One of those at the meeting, which included Jewish leaders as well, was Rabbi David Steinhardt of B’nai Torah Congregation in Boca Raton.
“He spoke for a half-hour about Israel, Iraq and the Middle East and was receptive to questions from the group,” Rabbi Steinhardt said of Kerry. “It was all off the record. … I think he should articulate his position [in public]. We should know where he stands on those things.”
Another of those in attendance, Mark Gilbert, 48, of Boca Raton, a member of the Democratic Party’s National Finance Committee, said members of the group told Kerry that they wished “more people could meet you up close and hear you on Israel. … His response was that we are going to get the message out.”

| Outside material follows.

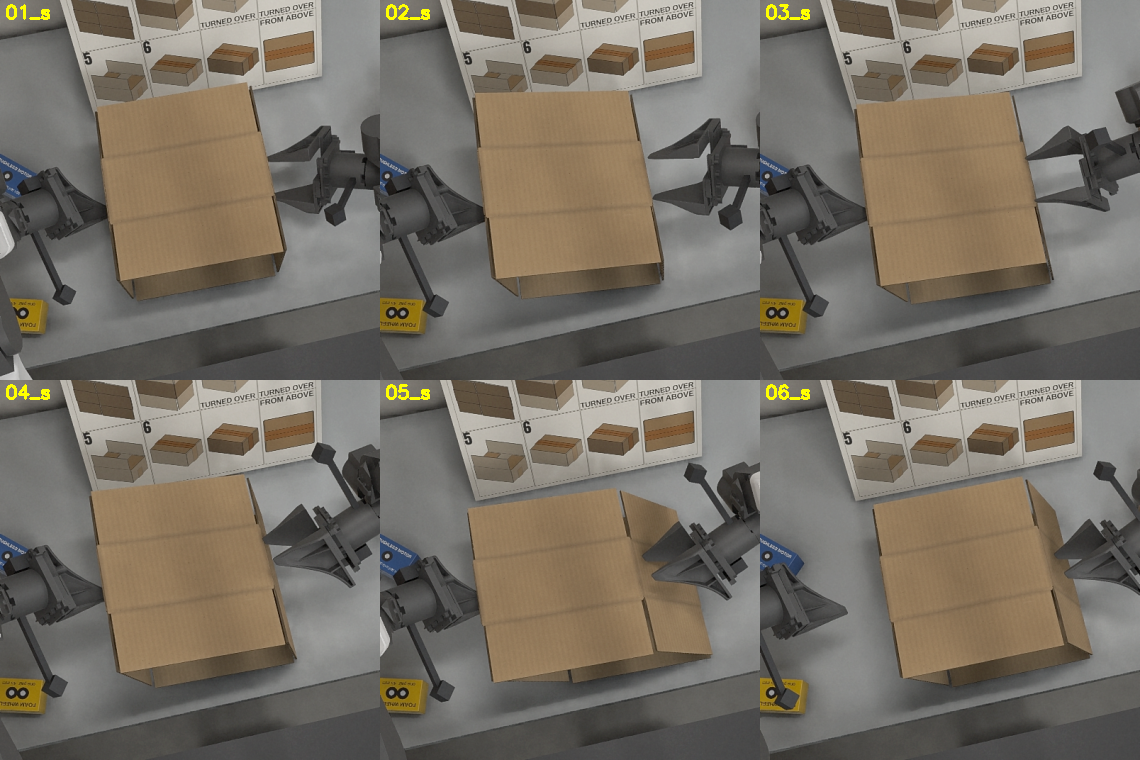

In his remarks at the Woodfield club, Biden said that both he and Kerry believe it was a “mistake … to not have mentioned Israel in his acceptance speech. We’re trying to figure out how to deal with it now.”
Biden said later in an interview that Kerry supporters are now “making the case” of Kerry’s strong support for Israel.
He said that was being complicated by “the virulent kind of ads” the Republicans are placing in South Florida newspapers. Biden cited a three-page ad that claimed several prominent Democratic senators do not support Israel, which he insisted “is outrageous.”
Former Rep. Larry Smith, a Democrat, told The Jewish Week that several of those quoted in the ad have renounced it and claimed they were misquoted.
Smith said the Florida Democratic Party responded with an ad saying that the party “has been standing alongside Israel since Harry Truman’s courageous support for the creation of the Jewish state. And under John Kerry’s leadership, it will continue to do so for years to come.”